1. The Meaning and Evolution of Intelligent Buildings
With rapid advancements in information technology, building technologies have evolved as well, giving rise to a more sophisticated concept of intelligent buildings. Initially, the term “intelligent buildings” was broadly used, especially in the Chinese market, where marketing terms like “3A Building” and “5A Building” were common. A “3A Building” integrates Building Automation (BA), Communication Automation (CA), and Office Automation (OA). The “5A Building” concept expands this by adding Fire Automation (FA) for fire alarm and extinguishing systems, and Security Automation (SA) for security controls, further broadening the automation framework. Traditionally, BA systems were seen as building control or equipment monitoring systems.
In 2000, China officially defined intelligent buildings with the national standard “Design Standards for Intelligent Buildings” (GB/T50314-2000). According to this, an intelligent building integrates building equipment, office automation, and communication networks, combining structure, systems, services, and management to offer a safe, efficient, comfortable, and convenient environment for occupants. Initially, this definition did not address energy conservation and environmental protection. The 2006 revision (GB/T50314-2006) updated the standard to include energy-saving and environmental protection concepts. The revised standard positions intelligent buildings as platforms integrating information facility systems, information application systems, building equipment management, and public safety systems, aiming to deliver environments that are safe, efficient, convenient, energy-saving, environmentally friendly, and healthy.

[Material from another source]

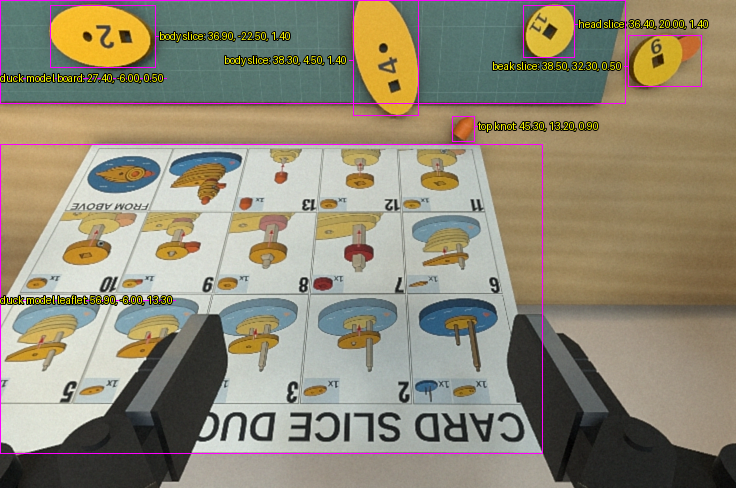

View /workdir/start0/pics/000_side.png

Intelligent buildings are complex engineering projects that integrate architecture, structural systems, water supply, heating and ventilation, electrical systems, and more. Similar to the human body, a building is “healthy” only when all systems work harmoniously. The “intelligent” aspect refers to the building’s ability to sense and regulate environmental factors such as air and water quality, sunlight, and temperature, thus providing a comfortable, healthy, safe, and energy-efficient space. This integration boosts occupant productivity and reduces issues like “building syndrome.” Therefore, the segmented “A” classifications do not fully capture what makes a building truly intelligent.
Building intelligent systems are electrical information systems within intelligent buildings. In China, these are often referred to as “weak current” systems, contrasting with traditional electrical (“strong electricity”) and lighting systems. The subsystems included in a building’s intelligent system may vary, and not all intelligent buildings utilize every subsystem. System design should consider the building’s function, investment, and management needs. Subsystem standards should emphasize integration, unity, relevance, and the use of computer network technologies for resource sharing, enhanced functionality, and reduced costs.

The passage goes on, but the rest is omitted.